For the second time in the space of five days, India and Pakistan square off in a game of high stakes, this one with major consequences on the teams’ progress in the tournament.
While the last face-off was one-sided, with India emerging victorious by eight wickets, it was played after both India and Pakistan had been guaranteed a place in the Super Four.
This one may well decide which team progresses to the final as both have won one game each in the Super Four stage so far.
In their last outing, Pakistan lost both their openers inside the first five overs to Bhuvneshwar Kumar. Fakhar Zaman, the first Pakistani ODI double centurion and the one on whose shoulders rest the responsibility to get his quick runs at the start, was strangled for room by the Indian pacers, Kumar and Jasprit Bumrah, while Imam-ul-Haq played an atrocious shot, coming down the pitch and swiping across the line, and only managed to get a faint edge to wicket-keeper MS Dhoni.
The Pakistanis fared comparatively better against Afghanistan, in their last outing, where although Zaman was dismissed for a duck, Haq carried on to get a half-century. A good start will be crucial to Pakistan’s chances in the match as runs on the board early will make the middle-order breathe easy.
Fragile middle order
While both teams have been top-heavy in their make-up, it is the middle order that separates them and has come out as one of the deciding factors. The likes of Dinesh Karthik, MS Dhoni and Kedar Jadhav have had decent hits, but the same cannot be said of Pakistan’s middle order – Sarfraz Ahmed, Asif Ali and Haris Sohail had scores of 8, 7, and 13 respectively in the last game against Afghanistan, and it took a magnificent counter-attacking half-century from Shoaib Malik to get Pakistan over the line.

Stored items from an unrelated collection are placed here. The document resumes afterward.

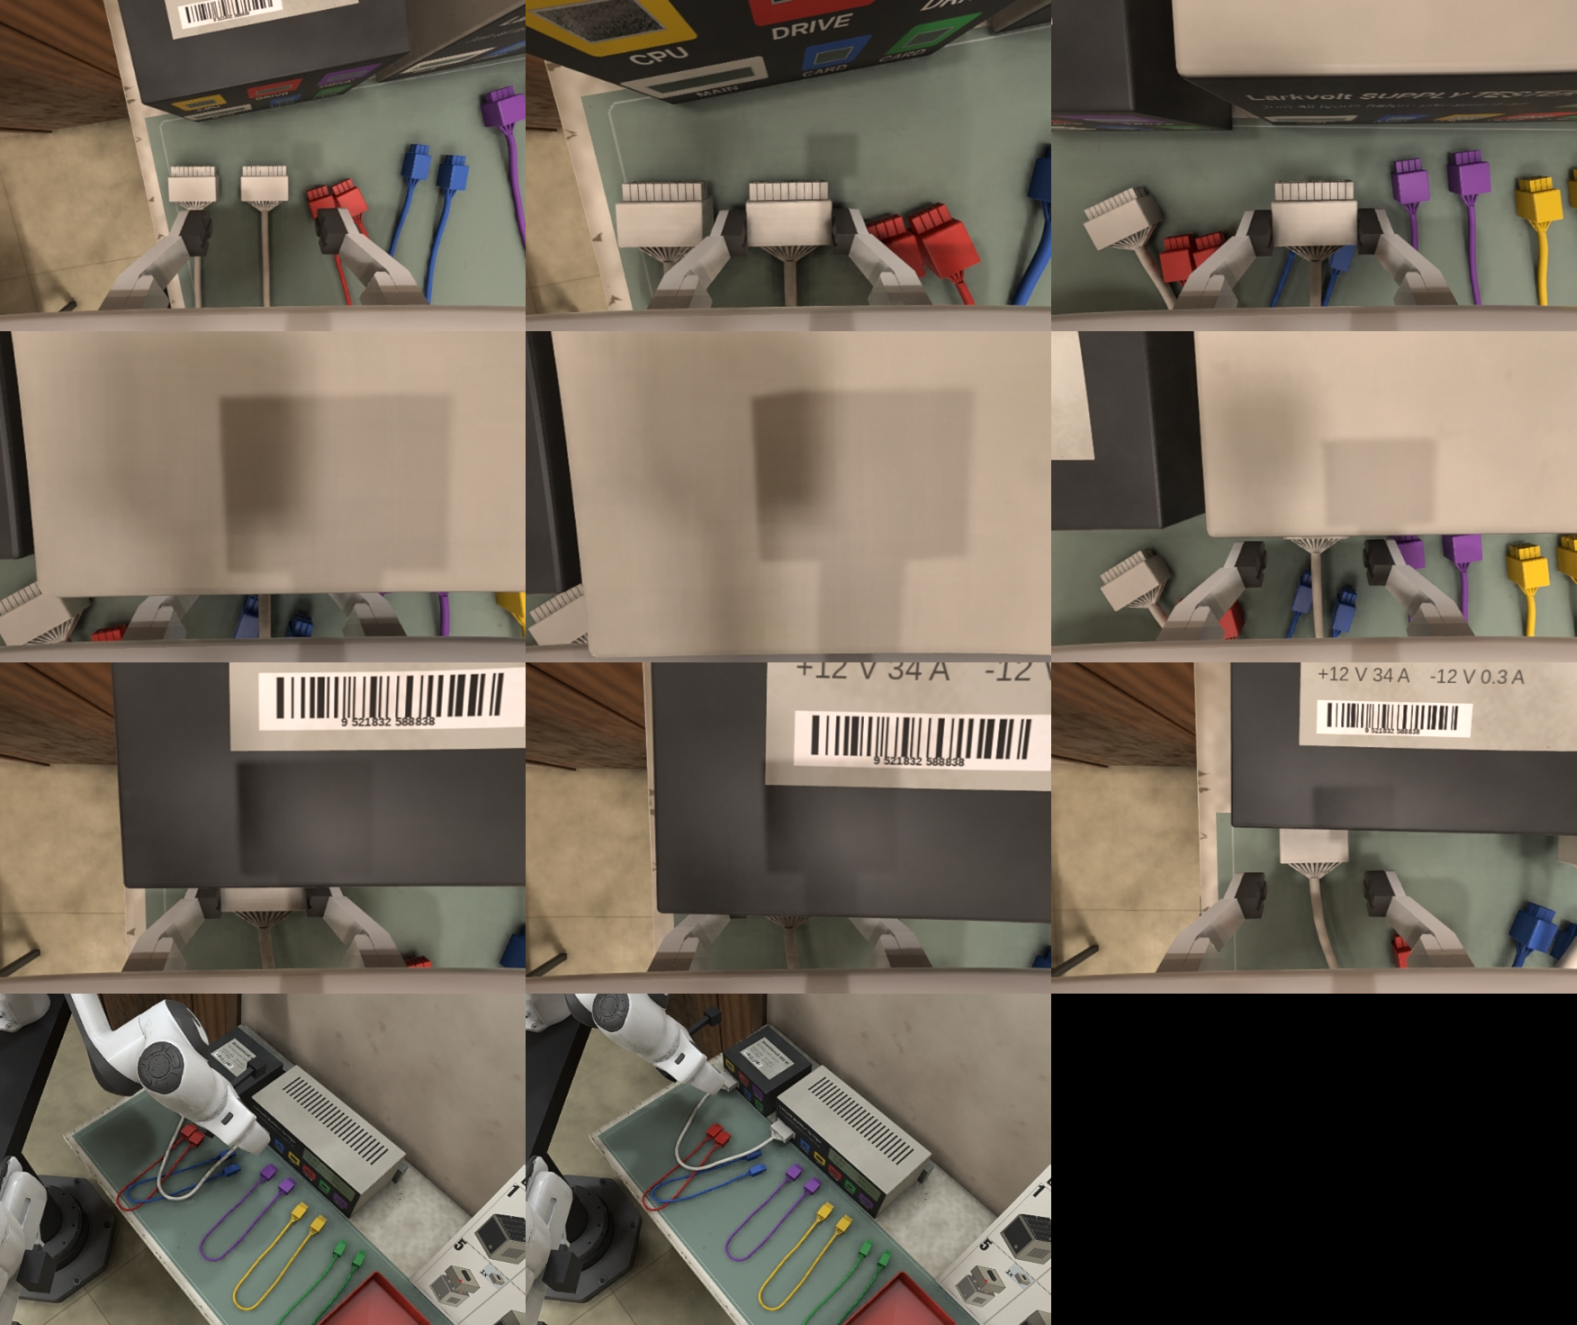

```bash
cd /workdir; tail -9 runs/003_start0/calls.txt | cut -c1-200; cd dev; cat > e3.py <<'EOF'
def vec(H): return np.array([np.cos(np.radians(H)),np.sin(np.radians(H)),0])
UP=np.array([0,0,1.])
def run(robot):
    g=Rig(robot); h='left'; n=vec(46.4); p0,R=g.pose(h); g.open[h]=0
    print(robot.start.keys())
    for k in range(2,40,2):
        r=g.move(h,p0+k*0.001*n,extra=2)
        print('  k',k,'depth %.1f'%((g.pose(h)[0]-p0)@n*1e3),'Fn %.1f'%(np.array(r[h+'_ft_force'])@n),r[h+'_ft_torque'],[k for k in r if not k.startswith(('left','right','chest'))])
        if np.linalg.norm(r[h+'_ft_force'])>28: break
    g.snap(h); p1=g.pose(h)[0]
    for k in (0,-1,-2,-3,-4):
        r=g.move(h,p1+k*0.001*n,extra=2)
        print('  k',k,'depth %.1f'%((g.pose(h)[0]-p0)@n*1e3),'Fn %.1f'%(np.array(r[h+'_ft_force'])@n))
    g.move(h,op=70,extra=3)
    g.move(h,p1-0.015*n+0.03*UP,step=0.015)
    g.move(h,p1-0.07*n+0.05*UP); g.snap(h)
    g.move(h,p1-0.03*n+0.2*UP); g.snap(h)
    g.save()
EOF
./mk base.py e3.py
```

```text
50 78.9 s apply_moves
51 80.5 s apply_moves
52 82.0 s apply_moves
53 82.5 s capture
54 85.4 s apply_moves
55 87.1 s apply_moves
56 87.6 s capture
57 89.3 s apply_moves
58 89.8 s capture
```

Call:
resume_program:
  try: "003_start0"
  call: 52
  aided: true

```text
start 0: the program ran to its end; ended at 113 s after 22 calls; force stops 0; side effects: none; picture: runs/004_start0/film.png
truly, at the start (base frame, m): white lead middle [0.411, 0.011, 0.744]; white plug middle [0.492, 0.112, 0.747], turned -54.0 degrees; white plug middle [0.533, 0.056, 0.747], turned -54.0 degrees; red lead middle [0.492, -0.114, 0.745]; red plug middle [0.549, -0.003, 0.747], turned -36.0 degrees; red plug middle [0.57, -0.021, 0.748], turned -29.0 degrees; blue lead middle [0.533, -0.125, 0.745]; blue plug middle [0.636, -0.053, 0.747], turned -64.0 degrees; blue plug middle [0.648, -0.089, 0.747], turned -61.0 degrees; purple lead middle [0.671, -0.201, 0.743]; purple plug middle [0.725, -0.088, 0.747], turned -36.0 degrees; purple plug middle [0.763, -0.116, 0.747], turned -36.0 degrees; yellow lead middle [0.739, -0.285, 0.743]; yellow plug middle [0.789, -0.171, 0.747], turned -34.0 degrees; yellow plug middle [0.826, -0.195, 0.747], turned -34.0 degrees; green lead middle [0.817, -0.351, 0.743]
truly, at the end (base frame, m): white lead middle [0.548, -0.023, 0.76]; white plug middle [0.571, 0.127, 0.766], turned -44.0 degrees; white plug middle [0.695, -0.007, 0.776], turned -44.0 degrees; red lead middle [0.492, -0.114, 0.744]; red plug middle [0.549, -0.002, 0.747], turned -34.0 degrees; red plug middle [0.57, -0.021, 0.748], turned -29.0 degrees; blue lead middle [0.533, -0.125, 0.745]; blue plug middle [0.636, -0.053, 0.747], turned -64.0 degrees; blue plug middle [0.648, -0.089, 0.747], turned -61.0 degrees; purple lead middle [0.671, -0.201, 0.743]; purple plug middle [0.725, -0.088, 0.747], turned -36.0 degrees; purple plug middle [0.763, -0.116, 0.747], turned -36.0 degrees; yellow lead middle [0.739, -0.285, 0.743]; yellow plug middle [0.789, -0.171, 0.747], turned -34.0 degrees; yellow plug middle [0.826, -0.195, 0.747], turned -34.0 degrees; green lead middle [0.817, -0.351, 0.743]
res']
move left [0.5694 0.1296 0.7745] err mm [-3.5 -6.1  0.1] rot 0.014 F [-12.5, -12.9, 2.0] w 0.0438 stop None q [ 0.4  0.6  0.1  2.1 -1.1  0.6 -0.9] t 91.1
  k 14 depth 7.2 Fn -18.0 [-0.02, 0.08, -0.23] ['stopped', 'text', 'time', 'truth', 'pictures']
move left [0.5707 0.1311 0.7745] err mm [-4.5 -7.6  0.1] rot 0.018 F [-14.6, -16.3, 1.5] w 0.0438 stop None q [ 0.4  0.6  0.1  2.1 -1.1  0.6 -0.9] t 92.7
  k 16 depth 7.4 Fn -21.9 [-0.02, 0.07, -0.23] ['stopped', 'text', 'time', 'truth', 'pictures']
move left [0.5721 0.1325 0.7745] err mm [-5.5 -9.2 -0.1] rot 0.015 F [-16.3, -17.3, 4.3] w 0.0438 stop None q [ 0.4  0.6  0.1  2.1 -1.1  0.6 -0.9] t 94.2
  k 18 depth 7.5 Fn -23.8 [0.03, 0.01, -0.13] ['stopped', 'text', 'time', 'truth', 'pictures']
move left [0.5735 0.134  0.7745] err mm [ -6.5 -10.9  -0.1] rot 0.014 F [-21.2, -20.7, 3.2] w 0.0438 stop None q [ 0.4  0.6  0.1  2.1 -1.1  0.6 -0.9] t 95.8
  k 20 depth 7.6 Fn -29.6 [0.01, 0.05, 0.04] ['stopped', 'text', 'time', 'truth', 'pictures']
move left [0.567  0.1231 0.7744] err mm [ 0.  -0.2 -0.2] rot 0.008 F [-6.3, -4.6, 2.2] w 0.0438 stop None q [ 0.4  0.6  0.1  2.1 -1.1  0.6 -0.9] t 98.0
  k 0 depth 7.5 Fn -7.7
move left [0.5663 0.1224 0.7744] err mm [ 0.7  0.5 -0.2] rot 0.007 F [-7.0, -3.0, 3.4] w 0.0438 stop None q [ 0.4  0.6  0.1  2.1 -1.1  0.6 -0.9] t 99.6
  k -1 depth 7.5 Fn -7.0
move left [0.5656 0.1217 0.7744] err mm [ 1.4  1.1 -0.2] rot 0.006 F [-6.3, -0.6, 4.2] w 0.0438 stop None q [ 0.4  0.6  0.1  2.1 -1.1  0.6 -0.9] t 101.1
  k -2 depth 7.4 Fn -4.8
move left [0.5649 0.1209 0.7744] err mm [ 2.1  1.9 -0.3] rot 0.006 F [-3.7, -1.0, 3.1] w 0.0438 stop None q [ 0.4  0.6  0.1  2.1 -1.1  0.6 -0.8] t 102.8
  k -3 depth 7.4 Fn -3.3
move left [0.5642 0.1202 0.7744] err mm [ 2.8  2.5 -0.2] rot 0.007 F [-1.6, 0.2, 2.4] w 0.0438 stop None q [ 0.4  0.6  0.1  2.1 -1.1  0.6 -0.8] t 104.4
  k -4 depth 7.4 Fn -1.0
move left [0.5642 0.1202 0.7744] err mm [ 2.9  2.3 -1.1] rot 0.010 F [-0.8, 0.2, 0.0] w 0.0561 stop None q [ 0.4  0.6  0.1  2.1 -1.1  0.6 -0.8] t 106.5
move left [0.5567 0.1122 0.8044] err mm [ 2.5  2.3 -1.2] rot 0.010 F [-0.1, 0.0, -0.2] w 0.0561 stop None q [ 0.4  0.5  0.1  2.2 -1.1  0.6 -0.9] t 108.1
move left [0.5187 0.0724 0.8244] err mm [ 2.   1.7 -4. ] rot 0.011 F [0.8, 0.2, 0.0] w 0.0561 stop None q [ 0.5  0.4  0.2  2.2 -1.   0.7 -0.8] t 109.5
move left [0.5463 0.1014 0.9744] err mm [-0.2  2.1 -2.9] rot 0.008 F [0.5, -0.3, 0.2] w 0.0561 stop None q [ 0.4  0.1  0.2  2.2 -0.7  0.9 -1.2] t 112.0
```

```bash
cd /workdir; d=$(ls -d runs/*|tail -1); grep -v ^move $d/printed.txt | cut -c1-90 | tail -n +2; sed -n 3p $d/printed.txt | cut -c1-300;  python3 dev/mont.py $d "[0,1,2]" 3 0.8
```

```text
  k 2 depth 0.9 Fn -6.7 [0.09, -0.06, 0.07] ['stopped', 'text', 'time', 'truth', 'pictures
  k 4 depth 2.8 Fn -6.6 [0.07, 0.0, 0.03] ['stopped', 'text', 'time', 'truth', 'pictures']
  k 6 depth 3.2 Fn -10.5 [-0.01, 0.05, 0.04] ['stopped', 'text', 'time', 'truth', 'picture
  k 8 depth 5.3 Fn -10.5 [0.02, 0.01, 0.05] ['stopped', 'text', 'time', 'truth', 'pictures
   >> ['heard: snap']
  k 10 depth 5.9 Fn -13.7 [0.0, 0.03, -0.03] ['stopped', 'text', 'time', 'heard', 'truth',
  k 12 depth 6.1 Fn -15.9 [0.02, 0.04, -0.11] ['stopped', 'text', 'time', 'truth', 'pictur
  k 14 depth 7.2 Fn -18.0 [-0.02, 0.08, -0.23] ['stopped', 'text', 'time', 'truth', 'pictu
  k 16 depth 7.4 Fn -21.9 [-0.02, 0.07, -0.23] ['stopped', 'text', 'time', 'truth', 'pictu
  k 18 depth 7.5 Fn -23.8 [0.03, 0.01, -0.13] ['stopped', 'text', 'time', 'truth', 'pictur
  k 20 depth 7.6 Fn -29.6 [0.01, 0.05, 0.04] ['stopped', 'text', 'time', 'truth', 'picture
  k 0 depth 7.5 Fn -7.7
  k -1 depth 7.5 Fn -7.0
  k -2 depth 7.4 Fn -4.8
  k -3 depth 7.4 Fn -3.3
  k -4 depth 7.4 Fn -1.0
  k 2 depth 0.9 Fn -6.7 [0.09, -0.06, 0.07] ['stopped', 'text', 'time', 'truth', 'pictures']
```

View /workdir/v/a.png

Karthik (33, 31* and 1* ), Dhoni (0 and 33) and Rayudu (60, 31 and 13) have fared better. If it comes down to a battle in the middle order, it is likely to be these three Indian batsmen against the in-form Malik.
Both teams have had their issues in the outfield, but it has been more pronounced in Pakistan’s case. Shaheen Afridi, making his debut in the last game against Afghanistan, had three catches dropped off his bowing and there were other fielding lapses as well. For India, Kumar had dropped Malik off Kuldeep Yadav on Wednesday, but it didn’t hurt them as much, because Malik was run out only a few overs later.
After the Bangladesh game, Ahmed admitted that Pakistan were lax in the field and that improvements were needed. “Our fielding has improved over the past 18 months or so but after a long time, we had a terrible day in the field,” he said. Pakistan will look to fare better against a strong Indian unit.
Shadab Khan failed a fitness test before the Afghanistan clash and had to be benched. While his replacement, Mohammad Nawaz, did well by picking up three wickets, it was Khan who was earmarked as Pakistan’s leading spinner and would have been crucial against Asian teams that are known to play spin well.
For India, Hardik Pandya, Axar Patel and Shardul Thakur were all ruled out of the tournament and were replaced by Ravindra Jadeja, who celebrated his return to limited-overs cricket with a four-wicket-haul, Deepak Chahar and Siddarth Kaul.
Aside from these, several players from either side were seen cramping after being in the field for long periods of time in the Dubai and Abu Dhabi heat. Therefore, in such conditions, the side that fields better and saves runs in the outfield may have a distinct advantage over the other. Also, win toss and bat first, keep the opponents out in the sun for three-and-a-half hours.
Problems at the death
Pakistan conceded 87 runs in the last 10 overs against Afghanistan, and those runs came back to trouble them towards the end as they got home with just three balls remaining and only three wickets in hand. Two of the three fast bowlers – Usman Shinwari and Hasan Ali – conceded in excess of five runs per over, which was detrimental on a pitch where scoring hasn’t been the easiest.
India, on the other hand, have fared better. They bowled out Pakistan for 163 and then knocked over Bangladesh for 174, thereby giving their batsmen relatively small targets to chase. Even in the first game against Hong Kong, the bowling at the death was noteworthy, as after a 174-run opening stand, Khaleel Ahmed came back to peg Hong Kong back and seal the game for India in the last 15 overs.